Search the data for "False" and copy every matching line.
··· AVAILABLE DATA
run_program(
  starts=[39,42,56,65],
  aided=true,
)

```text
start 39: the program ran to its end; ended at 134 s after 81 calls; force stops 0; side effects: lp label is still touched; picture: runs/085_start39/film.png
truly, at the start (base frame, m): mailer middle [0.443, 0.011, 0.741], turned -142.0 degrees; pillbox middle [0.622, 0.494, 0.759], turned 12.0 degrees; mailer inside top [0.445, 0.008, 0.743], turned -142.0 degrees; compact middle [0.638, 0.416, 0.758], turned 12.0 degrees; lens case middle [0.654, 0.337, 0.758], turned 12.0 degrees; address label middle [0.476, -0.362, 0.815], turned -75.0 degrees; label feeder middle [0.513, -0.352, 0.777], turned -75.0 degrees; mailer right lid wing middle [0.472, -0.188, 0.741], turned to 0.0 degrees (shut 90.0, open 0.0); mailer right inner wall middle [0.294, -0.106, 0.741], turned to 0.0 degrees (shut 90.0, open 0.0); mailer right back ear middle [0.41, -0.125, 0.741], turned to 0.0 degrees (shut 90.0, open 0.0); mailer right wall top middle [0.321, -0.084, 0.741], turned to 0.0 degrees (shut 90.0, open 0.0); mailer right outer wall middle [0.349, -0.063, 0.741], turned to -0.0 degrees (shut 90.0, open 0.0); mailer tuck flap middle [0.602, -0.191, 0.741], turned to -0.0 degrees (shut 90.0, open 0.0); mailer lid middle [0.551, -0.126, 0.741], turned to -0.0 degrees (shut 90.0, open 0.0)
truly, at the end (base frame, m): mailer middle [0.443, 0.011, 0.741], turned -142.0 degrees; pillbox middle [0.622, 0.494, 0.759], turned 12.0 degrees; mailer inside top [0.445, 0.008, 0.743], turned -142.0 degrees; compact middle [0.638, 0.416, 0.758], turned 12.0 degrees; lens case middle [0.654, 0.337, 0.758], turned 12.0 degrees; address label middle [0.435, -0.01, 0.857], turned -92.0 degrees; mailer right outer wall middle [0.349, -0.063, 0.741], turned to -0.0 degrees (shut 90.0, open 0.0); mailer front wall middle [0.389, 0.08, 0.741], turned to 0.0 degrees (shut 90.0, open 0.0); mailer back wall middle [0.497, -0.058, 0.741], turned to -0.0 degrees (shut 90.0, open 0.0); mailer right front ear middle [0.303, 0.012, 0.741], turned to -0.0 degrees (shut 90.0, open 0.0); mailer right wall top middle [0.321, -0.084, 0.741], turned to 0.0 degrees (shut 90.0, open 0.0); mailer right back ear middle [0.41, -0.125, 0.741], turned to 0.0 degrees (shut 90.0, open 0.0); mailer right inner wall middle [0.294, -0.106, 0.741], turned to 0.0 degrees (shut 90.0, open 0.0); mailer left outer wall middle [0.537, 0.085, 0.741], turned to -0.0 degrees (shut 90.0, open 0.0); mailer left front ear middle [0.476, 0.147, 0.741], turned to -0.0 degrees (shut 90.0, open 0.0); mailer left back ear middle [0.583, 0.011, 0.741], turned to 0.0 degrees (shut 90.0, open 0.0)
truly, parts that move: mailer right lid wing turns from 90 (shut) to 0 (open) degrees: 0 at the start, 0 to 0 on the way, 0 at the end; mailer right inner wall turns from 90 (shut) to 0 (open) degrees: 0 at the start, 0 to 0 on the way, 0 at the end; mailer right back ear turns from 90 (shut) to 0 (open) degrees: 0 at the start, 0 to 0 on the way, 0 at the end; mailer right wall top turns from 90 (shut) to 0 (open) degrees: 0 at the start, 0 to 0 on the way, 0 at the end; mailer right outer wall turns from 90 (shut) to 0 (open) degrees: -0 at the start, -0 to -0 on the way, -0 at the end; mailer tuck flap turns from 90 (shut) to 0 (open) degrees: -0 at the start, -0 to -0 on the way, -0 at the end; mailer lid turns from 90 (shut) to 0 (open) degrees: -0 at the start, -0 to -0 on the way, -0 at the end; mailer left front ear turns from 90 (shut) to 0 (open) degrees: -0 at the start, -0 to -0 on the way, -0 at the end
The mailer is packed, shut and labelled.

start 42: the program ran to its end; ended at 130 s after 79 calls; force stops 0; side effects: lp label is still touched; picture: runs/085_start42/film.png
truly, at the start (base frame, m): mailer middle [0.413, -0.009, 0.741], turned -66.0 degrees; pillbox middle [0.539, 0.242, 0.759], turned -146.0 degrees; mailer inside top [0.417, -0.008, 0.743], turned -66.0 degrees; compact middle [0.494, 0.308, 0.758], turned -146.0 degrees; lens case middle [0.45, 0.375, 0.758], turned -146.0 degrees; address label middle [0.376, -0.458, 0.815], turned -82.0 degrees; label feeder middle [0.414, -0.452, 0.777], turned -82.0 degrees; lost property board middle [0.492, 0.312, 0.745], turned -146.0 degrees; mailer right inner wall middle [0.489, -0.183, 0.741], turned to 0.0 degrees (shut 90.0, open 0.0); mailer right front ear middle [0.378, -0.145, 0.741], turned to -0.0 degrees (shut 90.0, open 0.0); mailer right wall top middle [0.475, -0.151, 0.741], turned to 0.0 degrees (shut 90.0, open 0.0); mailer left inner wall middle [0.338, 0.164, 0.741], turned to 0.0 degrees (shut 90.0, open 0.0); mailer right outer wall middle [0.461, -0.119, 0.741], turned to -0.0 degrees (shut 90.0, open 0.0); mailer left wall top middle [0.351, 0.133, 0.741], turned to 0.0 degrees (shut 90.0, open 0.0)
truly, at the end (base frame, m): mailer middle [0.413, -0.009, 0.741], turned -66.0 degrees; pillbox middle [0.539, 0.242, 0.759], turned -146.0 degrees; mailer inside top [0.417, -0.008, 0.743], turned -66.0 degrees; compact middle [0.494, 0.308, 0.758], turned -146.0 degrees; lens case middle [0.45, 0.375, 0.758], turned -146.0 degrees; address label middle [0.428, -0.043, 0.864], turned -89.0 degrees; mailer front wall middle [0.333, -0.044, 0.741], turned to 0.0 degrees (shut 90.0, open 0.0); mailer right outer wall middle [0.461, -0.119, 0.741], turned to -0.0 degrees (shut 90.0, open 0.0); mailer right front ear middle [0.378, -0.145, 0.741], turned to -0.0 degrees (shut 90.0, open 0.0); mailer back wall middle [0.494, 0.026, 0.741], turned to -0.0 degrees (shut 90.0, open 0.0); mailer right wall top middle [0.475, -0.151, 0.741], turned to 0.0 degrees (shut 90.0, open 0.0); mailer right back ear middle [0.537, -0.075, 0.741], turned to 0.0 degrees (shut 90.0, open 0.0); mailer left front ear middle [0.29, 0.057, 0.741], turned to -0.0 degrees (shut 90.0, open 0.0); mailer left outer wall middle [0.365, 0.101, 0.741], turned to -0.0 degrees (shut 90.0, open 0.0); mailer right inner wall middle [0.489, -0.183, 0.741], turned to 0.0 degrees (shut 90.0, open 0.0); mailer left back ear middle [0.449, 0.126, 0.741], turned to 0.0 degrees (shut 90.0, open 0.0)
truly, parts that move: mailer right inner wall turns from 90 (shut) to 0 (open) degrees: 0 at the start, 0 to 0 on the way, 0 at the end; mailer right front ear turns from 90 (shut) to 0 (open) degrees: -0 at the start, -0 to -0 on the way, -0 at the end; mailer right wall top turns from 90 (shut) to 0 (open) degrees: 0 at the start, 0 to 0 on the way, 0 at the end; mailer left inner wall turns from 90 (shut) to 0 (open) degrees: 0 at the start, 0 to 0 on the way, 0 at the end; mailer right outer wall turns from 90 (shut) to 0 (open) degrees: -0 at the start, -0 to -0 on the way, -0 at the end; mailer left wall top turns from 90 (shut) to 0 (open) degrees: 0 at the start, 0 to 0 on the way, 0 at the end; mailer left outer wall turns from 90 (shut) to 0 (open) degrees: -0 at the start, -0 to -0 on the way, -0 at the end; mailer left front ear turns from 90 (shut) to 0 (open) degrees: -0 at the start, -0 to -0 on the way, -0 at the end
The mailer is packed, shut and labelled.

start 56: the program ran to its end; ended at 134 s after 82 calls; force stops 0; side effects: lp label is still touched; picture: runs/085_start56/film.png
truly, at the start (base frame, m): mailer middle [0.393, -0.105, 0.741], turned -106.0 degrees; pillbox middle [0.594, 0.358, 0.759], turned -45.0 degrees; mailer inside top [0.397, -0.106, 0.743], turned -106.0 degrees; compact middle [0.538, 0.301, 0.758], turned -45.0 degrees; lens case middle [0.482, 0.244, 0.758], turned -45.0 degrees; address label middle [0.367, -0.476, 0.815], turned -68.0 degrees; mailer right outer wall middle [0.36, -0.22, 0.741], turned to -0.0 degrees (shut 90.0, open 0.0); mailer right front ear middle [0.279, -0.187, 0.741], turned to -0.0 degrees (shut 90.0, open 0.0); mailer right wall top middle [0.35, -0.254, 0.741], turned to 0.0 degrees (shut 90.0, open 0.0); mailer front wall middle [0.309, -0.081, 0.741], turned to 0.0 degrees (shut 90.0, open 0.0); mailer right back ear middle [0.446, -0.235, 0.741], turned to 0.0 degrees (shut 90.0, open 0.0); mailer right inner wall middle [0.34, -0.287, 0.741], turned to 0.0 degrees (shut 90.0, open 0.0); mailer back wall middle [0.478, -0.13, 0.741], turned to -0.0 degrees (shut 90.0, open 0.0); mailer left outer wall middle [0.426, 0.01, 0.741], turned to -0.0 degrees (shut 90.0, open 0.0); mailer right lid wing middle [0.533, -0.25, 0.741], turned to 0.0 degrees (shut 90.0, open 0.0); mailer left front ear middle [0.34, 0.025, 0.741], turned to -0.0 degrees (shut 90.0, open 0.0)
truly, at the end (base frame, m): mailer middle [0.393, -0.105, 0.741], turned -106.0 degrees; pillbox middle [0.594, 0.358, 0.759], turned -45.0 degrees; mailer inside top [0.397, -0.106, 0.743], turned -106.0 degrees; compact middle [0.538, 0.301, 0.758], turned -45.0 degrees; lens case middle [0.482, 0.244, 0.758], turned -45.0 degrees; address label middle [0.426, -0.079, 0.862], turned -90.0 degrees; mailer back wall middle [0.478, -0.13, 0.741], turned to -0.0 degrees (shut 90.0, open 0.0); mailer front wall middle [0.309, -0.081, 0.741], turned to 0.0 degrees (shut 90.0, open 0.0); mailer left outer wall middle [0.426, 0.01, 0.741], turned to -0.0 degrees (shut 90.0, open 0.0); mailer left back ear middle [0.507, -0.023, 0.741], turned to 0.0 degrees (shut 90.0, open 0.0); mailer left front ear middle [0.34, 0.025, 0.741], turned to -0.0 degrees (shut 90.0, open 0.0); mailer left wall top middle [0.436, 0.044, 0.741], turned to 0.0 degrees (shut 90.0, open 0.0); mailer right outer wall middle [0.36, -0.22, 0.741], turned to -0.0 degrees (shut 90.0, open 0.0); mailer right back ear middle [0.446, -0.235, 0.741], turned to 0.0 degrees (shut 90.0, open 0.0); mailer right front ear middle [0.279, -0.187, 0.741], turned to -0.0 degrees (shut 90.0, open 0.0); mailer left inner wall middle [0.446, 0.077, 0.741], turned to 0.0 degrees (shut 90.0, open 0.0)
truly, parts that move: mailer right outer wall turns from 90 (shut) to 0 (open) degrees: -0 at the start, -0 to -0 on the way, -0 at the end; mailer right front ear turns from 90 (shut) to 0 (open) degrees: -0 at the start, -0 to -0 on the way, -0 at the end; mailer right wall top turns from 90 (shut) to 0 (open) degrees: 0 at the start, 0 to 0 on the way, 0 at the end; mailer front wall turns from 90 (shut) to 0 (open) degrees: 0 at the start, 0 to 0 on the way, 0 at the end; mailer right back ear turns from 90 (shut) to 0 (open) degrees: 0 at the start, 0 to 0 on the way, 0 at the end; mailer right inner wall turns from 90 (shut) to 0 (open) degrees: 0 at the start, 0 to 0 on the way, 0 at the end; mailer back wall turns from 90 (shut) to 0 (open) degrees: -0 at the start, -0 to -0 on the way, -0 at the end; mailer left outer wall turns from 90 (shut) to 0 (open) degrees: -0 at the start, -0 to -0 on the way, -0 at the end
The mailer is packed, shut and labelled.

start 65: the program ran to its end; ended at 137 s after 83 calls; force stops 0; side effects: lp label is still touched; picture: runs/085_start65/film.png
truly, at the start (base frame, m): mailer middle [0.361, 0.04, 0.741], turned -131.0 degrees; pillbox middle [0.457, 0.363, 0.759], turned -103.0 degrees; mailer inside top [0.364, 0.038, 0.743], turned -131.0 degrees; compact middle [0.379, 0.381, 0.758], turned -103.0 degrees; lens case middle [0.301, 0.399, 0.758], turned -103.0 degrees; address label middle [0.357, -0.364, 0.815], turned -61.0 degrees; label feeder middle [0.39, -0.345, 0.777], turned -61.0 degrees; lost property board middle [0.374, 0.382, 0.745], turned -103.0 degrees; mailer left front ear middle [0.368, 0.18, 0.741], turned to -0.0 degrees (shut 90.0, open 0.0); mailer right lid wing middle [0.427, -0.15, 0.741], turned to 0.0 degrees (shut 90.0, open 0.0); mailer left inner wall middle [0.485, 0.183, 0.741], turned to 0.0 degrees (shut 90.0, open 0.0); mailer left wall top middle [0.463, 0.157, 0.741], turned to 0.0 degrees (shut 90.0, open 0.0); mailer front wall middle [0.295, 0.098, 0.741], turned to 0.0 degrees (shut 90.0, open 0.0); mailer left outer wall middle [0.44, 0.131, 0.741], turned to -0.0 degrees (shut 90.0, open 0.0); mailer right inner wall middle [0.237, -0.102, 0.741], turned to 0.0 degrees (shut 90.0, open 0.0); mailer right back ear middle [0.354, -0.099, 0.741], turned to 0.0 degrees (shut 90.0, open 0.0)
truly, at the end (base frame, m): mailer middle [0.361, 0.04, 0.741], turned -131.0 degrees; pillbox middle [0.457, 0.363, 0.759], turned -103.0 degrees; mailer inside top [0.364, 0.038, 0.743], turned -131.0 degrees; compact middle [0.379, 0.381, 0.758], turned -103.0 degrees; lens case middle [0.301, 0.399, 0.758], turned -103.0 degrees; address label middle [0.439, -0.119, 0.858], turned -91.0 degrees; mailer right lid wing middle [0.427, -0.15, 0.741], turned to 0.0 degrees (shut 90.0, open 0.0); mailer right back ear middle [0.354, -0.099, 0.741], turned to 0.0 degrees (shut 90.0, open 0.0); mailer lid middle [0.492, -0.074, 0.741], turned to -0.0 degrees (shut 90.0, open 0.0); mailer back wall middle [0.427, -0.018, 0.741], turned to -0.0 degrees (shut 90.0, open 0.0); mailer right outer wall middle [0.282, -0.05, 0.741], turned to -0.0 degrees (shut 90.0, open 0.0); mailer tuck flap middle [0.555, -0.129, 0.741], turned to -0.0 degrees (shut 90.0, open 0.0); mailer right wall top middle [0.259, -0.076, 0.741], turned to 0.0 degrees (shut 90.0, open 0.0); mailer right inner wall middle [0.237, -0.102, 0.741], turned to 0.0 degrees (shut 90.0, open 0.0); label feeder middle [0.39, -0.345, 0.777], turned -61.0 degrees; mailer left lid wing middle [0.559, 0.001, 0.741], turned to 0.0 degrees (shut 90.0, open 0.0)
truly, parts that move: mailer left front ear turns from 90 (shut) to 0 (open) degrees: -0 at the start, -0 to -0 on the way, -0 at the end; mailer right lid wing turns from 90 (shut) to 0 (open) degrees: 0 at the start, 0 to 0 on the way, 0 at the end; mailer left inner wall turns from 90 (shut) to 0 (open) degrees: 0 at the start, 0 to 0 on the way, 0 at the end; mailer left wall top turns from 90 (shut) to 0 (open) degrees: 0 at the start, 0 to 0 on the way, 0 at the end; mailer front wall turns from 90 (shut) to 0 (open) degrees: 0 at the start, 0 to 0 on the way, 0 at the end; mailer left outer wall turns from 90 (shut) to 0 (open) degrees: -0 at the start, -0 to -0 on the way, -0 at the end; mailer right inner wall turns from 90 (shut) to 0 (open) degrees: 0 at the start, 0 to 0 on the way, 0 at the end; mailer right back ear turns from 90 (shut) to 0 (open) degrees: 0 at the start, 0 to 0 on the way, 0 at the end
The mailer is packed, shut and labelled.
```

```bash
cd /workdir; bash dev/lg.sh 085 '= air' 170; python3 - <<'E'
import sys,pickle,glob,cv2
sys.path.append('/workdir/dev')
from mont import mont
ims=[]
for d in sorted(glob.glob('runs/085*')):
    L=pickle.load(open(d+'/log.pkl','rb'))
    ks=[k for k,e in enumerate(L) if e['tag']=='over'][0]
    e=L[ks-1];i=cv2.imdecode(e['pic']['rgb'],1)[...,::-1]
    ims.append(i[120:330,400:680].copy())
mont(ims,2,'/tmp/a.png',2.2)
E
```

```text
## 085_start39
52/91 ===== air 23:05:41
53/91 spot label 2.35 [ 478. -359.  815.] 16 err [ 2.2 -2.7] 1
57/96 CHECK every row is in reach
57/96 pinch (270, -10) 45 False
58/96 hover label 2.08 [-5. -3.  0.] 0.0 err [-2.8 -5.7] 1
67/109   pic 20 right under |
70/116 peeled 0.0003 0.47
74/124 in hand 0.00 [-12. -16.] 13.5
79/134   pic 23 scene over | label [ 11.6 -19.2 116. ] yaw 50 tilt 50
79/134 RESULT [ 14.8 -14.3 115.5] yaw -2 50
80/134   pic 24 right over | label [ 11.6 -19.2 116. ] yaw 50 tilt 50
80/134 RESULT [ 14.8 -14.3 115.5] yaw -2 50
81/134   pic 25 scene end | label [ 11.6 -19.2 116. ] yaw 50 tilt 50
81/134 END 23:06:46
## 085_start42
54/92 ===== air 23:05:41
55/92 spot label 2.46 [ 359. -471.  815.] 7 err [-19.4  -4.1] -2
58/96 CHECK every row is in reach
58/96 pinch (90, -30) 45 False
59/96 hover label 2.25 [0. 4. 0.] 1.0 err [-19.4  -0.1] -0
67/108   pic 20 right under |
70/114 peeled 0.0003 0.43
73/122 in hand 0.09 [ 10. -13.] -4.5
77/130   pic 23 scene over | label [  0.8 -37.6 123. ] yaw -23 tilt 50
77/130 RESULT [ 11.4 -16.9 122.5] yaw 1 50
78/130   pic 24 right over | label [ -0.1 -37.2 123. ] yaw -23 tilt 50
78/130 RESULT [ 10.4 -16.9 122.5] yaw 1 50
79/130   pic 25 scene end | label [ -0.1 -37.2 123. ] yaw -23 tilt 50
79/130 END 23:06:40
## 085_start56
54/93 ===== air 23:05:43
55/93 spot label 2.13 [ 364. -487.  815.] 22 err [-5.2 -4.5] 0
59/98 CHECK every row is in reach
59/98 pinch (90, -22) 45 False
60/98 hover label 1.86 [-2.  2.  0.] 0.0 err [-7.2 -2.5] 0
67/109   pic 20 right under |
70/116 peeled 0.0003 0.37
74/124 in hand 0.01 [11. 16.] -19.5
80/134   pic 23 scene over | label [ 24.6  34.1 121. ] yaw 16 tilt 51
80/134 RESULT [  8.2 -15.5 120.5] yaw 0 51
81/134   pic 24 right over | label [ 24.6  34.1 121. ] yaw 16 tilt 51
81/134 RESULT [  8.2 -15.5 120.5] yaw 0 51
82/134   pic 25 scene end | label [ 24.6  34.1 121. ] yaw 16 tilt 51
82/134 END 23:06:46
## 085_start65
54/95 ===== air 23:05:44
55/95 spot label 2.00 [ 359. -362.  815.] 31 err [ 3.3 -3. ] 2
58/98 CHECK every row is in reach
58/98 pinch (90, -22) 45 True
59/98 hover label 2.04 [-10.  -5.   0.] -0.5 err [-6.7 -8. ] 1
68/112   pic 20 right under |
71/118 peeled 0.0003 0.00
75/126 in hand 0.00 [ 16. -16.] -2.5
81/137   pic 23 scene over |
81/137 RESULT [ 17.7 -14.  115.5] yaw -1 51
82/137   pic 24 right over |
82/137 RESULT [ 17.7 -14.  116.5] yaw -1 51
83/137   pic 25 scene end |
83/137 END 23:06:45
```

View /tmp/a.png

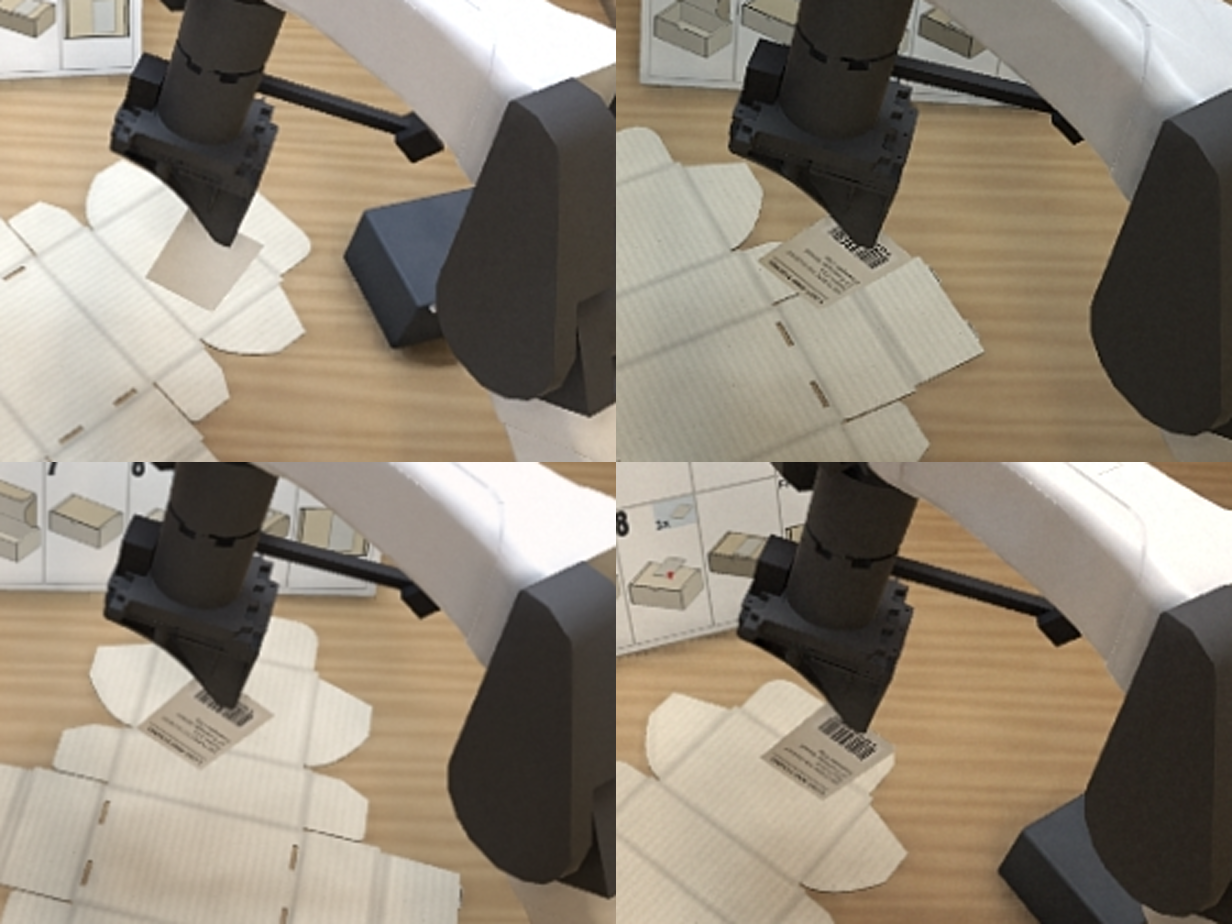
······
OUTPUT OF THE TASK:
57/96 pinch (270, -10) 45 False
58/96 pinch (90, -30) 45 False
59/98 pinch (90, -22) 45 False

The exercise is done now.